Meine Meinung zur Frauenordination Kardinal Hollerichs:
Wenn es um Reform geht, fällt mir das Märchen von Igel und Hase ein. Der Igel ist die evangelische Kirche, der Hase die katholische. Kommt der katholische Hase mit einer Reform beim evangelischen Igel an, kann der Igel sie schon vorweisen: Kein Zölibat, innerevangelische Ökumene zwischen Reformierten und Lutheranern, Frauenordination, usw. usf, aber auch jahrzehntelang immer höhere Austrittszahlen. Im Märchen läuft der Hase 73 Mal und bricht beim 74. Mal tot zusammen. Das haben wir jetzt, der Hase hat allerdings – im Gegensatz zum Märchen - das Rennen gewonnen. Wir haben nämlich jetzt höhere Austrittszahlen.

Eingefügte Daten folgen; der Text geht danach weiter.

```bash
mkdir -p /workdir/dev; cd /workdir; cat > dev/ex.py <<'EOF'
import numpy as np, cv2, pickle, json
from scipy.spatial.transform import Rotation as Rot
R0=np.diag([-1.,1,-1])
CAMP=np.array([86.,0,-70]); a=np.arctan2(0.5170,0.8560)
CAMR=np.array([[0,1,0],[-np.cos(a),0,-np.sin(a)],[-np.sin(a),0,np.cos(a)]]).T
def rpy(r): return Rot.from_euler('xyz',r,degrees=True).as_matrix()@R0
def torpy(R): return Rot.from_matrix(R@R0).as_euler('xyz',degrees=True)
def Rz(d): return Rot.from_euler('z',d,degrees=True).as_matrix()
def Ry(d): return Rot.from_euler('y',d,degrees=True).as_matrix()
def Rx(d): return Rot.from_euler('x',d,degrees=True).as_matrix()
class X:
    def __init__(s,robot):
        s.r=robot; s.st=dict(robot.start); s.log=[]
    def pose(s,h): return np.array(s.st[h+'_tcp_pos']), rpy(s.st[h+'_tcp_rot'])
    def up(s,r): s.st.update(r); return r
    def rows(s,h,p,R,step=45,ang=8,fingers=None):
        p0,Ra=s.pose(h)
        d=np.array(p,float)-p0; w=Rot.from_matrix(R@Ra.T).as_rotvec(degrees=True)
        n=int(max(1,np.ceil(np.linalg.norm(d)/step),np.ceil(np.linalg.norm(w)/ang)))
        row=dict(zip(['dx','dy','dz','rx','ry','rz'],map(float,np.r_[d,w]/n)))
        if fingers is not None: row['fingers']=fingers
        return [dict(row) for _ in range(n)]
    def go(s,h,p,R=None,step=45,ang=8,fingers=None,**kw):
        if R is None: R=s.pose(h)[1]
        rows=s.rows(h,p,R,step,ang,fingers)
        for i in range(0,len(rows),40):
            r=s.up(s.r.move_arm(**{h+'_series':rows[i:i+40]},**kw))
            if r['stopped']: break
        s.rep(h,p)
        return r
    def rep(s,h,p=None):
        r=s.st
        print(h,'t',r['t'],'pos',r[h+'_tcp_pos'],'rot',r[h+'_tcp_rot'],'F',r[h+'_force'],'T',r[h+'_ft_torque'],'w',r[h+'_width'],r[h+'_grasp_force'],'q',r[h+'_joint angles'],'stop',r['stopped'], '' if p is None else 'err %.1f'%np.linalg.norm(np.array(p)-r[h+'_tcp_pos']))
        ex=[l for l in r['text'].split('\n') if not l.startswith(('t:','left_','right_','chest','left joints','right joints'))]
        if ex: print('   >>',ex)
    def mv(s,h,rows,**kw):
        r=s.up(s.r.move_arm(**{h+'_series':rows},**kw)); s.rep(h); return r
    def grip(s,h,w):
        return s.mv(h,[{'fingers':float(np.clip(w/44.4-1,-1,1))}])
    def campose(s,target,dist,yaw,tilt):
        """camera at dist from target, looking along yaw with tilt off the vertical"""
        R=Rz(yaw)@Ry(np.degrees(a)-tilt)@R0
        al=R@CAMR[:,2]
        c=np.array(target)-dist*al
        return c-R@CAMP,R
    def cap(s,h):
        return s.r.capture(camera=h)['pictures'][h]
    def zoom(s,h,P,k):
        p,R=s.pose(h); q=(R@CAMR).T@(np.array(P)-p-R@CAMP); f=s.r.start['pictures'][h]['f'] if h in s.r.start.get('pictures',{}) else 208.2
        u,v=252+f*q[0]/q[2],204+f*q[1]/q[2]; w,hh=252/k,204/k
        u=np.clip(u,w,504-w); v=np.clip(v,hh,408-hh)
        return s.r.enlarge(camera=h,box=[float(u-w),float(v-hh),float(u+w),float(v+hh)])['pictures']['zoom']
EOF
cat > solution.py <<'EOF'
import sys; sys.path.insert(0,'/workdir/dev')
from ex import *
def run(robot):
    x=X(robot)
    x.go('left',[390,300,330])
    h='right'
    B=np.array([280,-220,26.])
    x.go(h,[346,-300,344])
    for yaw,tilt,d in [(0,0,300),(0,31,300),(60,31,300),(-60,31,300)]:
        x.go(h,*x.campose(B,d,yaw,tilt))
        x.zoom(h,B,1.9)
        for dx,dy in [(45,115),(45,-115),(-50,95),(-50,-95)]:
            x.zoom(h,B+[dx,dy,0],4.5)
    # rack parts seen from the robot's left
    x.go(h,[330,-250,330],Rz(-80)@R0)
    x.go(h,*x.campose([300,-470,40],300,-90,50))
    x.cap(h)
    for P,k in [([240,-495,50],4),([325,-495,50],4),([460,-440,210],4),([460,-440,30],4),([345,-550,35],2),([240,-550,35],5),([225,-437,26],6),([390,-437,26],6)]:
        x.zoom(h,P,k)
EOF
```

Was lernen wir daraus? Die Ziele überdenken, die eine Reform bringen soll. Nicht rennen mit dem Zeitgeist, sondern darüber nachdenken, was der Geist der Zeit fordert. Das ist allerdings nichts Neues. Schon Jesus hat das von seinen Jüngern verlangt: Umkehr. Auf die Frage eines Reporters was reformiert, geändert werden sollte, hat Mutter Teresa ihre berühmte Antwort gegeben: Sie und Ich. Das ist Umkehr. Auch zur Frauenordination hatte sich Mutter Teresa geäußert: Diejenige, die wie niemand sonst hätte sagen können – das ist mein Fleisch, das ist mein Blut – hat gesagt: Siehe ich bin die Magd des Herrn, mir geschehe wie du gesagt.